And it's only fitting that a town known for conjuring Lady Luck would also provide the setting for the game’s greatest player of our generation to jumpstart his pro legend. While getting lucky in Vegas for this golfing great may have different connotations today, back in 1996, a skinny 20-year-old Stanford dropout with a prodigious swing named Eldrick “Tiger” Woods was playing the Las Vegas Invitational on a sponsor’s exemption. While too young to shoot dice on the strip, Woods was having no problem rolling the ball into the cup, shooting 64 in the final round to tie for the lead. He then outplayed Davis Love III on the first hole of the playoff to score his first PGA Tour victory. Afterward, a prescient Peter Jacobsen exclaimed: "If this is how he is every week, it is all over. He's the greatest player in the history of the game."

After growing accustomed to the abundant eye-caviar and soaking up Vegas’s PGA pedigree, it was time to write Nevada’s next golf chapter by getting up on that bent grass and smacking the snot out of some white balls.

BALI HAI

You really have to be a seasoned card player to step into the tee box of the first hole of this South Pacific-themed gem without betraying your poker face with a bedazzled “am I about to walk on a fairway to heaven?” sized smile. Practically on the strip, the back of Mandalay Bay frequently rears its gleaming and golden self in the distance. While proximity to the airport means giant Airbuses frequently entering your field of vision, what might sound like an unwelcome distraction actually adds to the island ambiance. Distant enough to go unheard, the majestic metal birds add to the picturesque scene.

On the 11th, a 190-yard par 3, they’ve set up a no lose proposition, provided that you intend to take home a souvenir or two at the pro shop. I wager $30 that I’ll hit the green.
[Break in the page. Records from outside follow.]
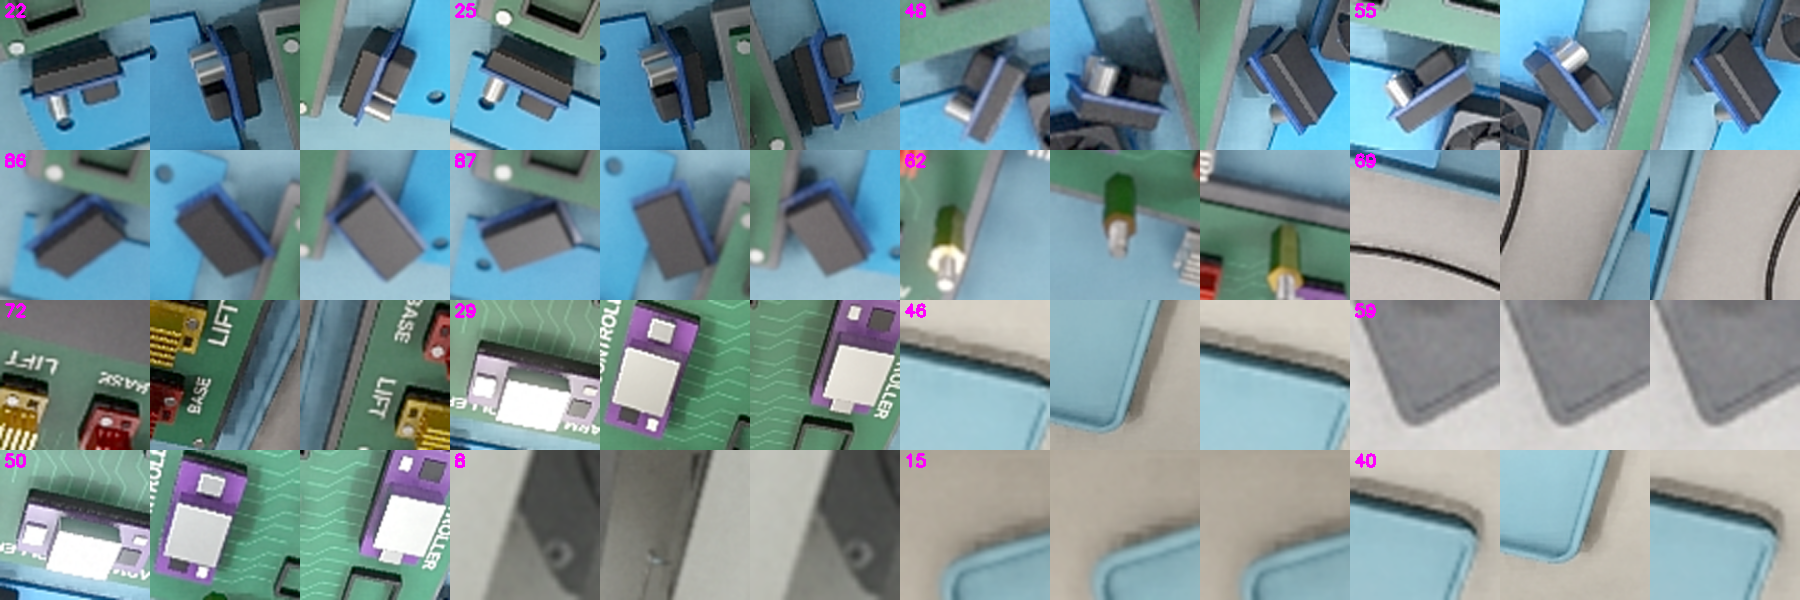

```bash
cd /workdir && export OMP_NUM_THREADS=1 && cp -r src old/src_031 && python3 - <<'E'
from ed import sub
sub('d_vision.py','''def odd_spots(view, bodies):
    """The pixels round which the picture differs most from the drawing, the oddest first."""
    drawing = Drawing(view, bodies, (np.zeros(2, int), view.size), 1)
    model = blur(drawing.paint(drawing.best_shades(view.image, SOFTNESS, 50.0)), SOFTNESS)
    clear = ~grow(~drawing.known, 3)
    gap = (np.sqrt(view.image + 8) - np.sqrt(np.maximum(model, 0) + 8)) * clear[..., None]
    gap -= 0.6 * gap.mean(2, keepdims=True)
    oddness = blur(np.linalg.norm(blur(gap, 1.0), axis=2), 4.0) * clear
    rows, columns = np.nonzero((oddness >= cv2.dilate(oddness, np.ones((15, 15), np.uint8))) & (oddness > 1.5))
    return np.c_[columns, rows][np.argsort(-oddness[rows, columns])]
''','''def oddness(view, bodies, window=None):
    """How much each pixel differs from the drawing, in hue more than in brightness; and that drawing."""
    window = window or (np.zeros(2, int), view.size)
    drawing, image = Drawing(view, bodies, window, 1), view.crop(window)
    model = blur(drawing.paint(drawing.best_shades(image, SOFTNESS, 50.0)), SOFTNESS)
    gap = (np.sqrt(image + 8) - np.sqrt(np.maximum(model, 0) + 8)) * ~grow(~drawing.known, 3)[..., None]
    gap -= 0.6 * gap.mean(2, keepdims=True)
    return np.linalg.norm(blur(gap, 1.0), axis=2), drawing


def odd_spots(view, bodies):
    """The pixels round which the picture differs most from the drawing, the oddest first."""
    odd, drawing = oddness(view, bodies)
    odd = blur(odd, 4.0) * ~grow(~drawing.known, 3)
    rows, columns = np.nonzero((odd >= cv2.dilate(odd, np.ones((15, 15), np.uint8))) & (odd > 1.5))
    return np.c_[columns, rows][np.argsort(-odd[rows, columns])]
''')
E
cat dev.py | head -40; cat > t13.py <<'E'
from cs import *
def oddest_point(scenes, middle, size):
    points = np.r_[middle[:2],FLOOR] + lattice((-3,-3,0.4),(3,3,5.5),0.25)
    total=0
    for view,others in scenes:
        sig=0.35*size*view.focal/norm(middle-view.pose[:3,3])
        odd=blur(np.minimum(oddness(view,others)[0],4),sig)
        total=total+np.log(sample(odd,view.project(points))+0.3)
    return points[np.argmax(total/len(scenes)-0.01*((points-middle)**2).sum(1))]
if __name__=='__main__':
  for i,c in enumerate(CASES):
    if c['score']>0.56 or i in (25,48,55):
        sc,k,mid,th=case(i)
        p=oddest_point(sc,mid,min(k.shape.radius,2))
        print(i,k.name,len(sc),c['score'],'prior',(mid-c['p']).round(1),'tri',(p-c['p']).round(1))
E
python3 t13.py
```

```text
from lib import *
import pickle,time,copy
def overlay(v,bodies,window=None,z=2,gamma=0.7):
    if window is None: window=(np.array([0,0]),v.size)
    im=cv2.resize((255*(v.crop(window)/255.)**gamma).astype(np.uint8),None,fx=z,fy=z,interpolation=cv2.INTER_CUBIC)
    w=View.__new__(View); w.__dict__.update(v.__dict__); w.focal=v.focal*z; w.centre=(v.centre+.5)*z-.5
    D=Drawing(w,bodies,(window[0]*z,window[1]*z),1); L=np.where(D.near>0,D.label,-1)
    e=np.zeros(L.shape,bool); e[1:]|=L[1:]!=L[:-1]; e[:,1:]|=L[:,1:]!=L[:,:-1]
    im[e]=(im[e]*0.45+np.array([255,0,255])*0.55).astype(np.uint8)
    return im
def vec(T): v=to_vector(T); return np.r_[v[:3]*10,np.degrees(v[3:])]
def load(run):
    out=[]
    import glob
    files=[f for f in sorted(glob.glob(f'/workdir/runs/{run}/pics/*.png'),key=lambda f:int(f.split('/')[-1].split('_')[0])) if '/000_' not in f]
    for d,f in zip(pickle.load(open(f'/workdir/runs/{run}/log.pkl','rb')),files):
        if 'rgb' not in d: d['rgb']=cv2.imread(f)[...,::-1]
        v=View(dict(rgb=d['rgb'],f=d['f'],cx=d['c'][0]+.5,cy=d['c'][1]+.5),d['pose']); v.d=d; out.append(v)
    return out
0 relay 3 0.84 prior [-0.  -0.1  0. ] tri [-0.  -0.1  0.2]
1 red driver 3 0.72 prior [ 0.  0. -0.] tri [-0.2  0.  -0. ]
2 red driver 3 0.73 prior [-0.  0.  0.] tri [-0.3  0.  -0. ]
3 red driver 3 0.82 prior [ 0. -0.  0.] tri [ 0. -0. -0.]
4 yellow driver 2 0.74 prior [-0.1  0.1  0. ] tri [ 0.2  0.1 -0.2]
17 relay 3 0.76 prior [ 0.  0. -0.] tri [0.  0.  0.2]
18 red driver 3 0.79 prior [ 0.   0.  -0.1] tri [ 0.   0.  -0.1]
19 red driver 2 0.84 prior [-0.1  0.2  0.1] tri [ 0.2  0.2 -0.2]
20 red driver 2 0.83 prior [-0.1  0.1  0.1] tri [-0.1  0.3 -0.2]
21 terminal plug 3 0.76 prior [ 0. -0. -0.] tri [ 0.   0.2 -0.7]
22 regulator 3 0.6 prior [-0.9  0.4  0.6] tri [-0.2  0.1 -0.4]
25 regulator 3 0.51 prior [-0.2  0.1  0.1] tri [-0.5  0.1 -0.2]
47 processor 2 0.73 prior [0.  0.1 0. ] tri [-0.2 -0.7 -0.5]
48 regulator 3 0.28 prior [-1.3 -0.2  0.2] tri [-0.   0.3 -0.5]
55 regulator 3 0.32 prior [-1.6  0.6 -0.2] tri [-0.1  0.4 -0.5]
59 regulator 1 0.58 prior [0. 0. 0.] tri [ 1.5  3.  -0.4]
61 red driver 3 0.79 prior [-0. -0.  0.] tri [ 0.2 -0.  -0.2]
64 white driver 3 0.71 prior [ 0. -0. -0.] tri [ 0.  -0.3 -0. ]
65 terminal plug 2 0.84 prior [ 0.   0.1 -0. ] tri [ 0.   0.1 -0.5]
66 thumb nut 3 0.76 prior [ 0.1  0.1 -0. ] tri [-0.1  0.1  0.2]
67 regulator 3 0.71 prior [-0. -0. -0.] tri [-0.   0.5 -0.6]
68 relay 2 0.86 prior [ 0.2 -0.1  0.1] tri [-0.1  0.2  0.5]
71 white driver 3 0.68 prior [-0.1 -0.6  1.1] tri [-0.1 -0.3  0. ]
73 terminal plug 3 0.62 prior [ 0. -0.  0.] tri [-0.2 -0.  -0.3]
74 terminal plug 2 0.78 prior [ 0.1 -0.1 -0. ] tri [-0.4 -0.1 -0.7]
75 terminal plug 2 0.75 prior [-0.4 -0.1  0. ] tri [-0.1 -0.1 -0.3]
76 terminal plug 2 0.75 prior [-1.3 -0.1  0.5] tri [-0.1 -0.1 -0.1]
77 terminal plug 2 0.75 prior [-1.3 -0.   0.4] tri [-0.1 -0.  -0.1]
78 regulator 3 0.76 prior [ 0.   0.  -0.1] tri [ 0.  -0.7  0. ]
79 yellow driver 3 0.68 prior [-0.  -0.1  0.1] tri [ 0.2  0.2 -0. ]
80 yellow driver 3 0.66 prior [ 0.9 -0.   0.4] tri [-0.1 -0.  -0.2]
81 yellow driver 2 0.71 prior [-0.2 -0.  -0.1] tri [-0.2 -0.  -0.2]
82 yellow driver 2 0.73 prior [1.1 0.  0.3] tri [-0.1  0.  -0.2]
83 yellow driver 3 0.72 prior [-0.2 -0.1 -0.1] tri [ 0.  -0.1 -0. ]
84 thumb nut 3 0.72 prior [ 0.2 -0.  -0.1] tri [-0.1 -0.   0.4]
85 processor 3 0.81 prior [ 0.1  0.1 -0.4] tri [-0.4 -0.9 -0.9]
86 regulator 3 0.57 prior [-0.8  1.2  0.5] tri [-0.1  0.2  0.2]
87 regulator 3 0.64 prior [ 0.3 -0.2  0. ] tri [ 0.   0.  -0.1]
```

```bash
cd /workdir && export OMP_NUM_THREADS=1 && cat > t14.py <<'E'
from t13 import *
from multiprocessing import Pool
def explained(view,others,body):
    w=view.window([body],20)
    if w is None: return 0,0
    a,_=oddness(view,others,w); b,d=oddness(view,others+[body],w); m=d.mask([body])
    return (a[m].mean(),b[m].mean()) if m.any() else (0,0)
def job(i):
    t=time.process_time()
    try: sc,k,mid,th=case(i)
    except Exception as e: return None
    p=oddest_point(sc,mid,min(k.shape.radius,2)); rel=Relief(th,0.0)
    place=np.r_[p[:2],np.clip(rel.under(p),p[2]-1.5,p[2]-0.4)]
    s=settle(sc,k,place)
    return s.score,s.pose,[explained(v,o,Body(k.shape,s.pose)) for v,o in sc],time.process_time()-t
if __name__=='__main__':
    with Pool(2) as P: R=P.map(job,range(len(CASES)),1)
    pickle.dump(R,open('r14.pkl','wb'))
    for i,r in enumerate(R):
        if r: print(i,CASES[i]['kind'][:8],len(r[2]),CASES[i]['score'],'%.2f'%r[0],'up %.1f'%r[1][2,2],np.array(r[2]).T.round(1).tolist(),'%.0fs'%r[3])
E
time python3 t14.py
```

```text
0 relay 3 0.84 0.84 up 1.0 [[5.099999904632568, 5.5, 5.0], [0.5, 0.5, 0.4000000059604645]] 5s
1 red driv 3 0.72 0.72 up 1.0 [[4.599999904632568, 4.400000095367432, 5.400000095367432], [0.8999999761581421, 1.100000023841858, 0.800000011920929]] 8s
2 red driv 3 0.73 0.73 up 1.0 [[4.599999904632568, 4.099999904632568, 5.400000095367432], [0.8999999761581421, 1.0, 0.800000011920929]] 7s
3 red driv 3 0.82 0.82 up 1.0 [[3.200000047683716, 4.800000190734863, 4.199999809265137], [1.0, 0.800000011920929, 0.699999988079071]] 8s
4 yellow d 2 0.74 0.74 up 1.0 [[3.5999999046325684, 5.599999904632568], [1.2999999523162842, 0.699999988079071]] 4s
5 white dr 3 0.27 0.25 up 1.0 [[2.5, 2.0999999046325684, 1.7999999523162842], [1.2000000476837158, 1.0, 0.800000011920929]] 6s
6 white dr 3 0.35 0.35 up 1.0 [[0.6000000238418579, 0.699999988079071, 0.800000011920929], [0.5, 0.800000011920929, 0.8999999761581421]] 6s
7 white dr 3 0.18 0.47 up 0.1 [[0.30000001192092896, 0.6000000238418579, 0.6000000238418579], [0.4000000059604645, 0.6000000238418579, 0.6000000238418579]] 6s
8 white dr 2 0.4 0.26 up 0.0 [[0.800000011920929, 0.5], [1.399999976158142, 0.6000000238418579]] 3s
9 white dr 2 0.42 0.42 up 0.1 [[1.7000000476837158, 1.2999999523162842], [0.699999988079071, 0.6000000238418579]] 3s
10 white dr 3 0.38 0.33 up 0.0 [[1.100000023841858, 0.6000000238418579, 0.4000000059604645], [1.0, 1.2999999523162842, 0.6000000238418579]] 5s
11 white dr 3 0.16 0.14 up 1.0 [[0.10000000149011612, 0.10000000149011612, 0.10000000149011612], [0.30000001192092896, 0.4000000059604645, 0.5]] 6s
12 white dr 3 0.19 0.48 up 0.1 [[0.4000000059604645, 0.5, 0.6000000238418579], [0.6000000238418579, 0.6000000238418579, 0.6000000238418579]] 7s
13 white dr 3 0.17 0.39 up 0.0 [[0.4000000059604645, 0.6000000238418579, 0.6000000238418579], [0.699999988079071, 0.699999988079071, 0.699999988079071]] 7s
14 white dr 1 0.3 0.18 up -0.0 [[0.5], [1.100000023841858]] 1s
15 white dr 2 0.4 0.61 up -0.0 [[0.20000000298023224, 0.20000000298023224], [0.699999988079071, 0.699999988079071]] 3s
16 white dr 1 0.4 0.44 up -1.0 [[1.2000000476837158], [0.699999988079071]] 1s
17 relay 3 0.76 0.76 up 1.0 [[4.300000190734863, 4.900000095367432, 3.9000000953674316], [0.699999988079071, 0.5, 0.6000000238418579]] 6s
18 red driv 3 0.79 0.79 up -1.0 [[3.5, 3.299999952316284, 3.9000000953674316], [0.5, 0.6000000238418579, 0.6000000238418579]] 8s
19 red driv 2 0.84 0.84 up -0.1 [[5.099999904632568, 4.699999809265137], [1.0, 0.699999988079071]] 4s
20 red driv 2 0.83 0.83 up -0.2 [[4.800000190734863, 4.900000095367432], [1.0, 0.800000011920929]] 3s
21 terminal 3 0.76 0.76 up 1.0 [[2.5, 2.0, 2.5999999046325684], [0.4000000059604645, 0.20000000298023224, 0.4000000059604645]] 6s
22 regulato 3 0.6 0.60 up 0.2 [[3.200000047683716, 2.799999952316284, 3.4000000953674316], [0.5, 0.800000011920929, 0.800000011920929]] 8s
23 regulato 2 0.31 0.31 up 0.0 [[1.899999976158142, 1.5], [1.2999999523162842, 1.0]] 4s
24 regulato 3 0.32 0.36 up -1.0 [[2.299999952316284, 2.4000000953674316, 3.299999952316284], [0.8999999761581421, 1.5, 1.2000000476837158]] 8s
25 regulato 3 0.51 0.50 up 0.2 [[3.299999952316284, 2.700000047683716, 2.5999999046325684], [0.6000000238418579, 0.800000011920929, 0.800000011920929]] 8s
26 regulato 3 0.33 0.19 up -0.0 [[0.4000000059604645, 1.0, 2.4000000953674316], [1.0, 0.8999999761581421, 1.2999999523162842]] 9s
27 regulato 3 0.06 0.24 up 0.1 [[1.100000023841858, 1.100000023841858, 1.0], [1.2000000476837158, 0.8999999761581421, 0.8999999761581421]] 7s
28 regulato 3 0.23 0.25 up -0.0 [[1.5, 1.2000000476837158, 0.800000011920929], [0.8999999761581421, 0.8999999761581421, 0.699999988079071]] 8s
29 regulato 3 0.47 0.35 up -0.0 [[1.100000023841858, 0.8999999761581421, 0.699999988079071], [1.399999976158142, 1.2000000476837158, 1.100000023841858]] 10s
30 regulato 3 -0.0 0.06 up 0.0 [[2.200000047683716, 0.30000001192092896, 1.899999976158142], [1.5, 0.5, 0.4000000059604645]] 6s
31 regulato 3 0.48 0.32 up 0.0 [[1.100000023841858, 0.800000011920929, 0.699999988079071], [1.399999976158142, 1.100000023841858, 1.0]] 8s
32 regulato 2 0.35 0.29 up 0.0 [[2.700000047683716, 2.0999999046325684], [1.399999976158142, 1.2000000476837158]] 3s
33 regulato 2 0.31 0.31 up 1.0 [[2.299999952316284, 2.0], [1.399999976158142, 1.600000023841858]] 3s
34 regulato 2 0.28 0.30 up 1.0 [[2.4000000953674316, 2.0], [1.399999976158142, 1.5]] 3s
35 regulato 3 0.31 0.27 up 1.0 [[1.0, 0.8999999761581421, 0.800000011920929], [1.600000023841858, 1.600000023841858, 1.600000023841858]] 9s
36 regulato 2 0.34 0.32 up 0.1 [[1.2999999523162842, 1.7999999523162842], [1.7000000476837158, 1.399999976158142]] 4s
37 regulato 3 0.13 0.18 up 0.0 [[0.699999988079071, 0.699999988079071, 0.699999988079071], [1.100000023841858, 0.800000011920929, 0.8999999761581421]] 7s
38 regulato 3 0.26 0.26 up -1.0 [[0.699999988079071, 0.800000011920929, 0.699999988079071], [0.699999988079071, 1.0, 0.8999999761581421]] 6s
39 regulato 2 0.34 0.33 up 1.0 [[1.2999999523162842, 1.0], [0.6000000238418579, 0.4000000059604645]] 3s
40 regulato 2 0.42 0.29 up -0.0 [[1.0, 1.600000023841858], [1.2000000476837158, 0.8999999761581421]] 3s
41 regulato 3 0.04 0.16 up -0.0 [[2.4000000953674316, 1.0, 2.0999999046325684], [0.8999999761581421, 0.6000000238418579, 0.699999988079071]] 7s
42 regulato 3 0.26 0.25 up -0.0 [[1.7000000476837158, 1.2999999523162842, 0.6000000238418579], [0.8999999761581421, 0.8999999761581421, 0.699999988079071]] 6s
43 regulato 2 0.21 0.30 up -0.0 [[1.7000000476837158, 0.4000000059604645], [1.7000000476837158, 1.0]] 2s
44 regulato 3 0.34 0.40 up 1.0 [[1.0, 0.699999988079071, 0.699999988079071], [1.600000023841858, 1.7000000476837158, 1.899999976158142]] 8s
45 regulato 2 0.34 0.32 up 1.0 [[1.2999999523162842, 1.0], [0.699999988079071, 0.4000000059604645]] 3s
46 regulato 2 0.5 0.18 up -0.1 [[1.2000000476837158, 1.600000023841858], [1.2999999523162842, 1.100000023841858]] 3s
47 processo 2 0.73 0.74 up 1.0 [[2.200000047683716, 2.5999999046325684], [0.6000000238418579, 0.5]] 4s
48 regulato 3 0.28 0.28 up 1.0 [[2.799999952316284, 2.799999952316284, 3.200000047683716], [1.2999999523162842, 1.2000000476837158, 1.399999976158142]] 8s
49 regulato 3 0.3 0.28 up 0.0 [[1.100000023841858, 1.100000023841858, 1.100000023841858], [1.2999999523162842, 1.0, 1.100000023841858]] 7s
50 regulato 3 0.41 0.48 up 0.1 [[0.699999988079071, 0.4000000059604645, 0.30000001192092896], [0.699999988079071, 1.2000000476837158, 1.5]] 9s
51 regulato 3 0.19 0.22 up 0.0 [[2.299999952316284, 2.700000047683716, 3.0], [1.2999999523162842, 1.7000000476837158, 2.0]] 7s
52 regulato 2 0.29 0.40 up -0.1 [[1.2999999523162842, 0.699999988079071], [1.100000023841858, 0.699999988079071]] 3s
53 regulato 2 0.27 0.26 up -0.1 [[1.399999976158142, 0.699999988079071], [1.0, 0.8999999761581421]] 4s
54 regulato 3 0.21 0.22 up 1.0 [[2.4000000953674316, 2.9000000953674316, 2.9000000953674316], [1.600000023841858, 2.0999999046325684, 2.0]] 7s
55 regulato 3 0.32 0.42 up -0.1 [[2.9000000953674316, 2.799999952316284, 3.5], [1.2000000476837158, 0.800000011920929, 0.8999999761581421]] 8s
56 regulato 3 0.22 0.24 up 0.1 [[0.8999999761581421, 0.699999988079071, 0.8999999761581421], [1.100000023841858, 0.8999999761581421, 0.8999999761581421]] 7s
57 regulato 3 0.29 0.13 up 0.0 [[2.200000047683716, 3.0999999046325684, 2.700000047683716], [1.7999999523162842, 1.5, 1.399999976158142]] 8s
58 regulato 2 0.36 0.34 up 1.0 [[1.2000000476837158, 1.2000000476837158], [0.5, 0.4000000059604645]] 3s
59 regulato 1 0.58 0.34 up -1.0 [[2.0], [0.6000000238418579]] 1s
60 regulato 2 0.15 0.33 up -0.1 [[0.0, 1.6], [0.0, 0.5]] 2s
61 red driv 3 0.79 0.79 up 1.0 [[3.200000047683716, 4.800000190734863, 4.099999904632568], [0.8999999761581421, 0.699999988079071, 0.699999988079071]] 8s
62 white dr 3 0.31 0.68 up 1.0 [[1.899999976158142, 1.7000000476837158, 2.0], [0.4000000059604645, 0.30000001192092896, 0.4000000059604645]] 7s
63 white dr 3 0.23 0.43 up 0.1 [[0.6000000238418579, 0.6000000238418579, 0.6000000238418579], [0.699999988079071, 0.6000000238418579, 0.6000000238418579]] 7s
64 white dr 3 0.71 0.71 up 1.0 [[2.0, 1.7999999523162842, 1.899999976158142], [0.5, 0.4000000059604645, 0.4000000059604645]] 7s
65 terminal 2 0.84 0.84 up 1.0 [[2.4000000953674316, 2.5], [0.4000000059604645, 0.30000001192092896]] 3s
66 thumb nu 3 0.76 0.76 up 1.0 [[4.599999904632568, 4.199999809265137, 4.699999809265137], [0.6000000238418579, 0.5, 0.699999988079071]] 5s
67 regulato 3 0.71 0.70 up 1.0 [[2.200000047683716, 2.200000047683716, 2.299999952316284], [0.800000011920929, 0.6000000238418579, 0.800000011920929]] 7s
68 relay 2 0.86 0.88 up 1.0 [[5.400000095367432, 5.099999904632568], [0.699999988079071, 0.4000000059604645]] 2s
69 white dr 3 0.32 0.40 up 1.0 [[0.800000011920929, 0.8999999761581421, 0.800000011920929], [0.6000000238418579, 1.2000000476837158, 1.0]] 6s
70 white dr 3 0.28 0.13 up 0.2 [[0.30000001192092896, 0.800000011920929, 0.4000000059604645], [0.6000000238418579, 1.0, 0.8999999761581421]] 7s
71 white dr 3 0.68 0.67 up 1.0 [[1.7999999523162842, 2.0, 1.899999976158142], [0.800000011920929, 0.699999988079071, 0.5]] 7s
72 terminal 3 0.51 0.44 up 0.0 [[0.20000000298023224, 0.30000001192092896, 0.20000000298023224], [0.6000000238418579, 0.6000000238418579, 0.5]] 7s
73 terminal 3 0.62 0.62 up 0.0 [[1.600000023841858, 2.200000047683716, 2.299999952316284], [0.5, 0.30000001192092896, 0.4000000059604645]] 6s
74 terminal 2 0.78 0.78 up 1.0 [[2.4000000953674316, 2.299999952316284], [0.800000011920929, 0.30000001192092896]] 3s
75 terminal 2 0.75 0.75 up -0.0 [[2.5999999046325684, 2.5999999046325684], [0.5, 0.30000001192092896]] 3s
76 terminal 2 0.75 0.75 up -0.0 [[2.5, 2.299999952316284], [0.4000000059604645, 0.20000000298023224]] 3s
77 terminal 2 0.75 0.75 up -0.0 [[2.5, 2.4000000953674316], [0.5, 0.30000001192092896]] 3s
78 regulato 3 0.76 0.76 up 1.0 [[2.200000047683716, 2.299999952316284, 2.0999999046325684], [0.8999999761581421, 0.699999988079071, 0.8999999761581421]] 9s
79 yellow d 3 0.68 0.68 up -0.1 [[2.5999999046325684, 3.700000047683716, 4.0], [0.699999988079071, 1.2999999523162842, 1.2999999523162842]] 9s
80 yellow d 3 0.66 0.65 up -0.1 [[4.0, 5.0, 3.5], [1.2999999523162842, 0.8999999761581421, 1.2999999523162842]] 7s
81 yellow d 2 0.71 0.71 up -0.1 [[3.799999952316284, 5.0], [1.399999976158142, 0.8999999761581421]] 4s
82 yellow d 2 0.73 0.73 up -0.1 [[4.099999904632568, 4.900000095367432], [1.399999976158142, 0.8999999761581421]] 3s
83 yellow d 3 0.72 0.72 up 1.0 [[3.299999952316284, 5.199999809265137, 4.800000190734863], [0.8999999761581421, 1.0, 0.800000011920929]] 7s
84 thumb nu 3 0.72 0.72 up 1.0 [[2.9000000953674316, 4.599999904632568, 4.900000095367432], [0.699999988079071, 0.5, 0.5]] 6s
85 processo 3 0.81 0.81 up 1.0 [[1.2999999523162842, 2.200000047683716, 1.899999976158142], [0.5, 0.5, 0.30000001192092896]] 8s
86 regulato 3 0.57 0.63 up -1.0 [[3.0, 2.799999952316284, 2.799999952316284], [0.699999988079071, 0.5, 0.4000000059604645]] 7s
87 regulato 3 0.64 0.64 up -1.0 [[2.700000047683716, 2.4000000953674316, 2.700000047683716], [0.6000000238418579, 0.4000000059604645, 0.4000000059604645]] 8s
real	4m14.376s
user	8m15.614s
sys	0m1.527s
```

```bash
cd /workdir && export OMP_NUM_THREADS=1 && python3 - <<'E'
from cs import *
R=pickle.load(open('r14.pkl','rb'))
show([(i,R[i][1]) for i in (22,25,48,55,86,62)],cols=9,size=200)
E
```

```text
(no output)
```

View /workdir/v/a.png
If I miss the mark, I’ll still get my money back in store credit, but if I stick it I’ll double up.

The hole itself is a bit of a gamble with a large strip of sand buffering a pool of water to the left and a safe landing area adjacent to the other side of the green. You can either safely aim to the right side of the green,  a low risk shot at par even if you miss you mark, or man up and attack the flag head on. The pin position didn’t happen to be on the more forgiving side of the green that day.

While choosing the cowboy route, I manage to hook my ball way left and end up on the other side of the water a few metres from a tee box where a startled foursome glare in my direction. 

“You’re fine, I would have yelled fore for you if they were in danger,” the genial man who took my bet pipes up.  “Hey, maybe you can pull off a heroic par from there."

After apologizing to the foursome on the nearby tee box for giving them a scare, I settle in for my next shot, flop it three feet from the hole for the chip of the trip. I then tap it in for a hard fought three.

WYNN-ING

wynngolf.jpgIt’s remarkable to walk through the bustle of the Wynn Casino and end up on a tranquil 7,042-yard, Tom Fazio-designed golf course whose beauty will simply take your breath away.  It’s just incredible that this 137-acre tract which required 800,000 cubic yards of earth to be fussed over to create the elevation changes, is ensconced smack dab in the middle of the strip.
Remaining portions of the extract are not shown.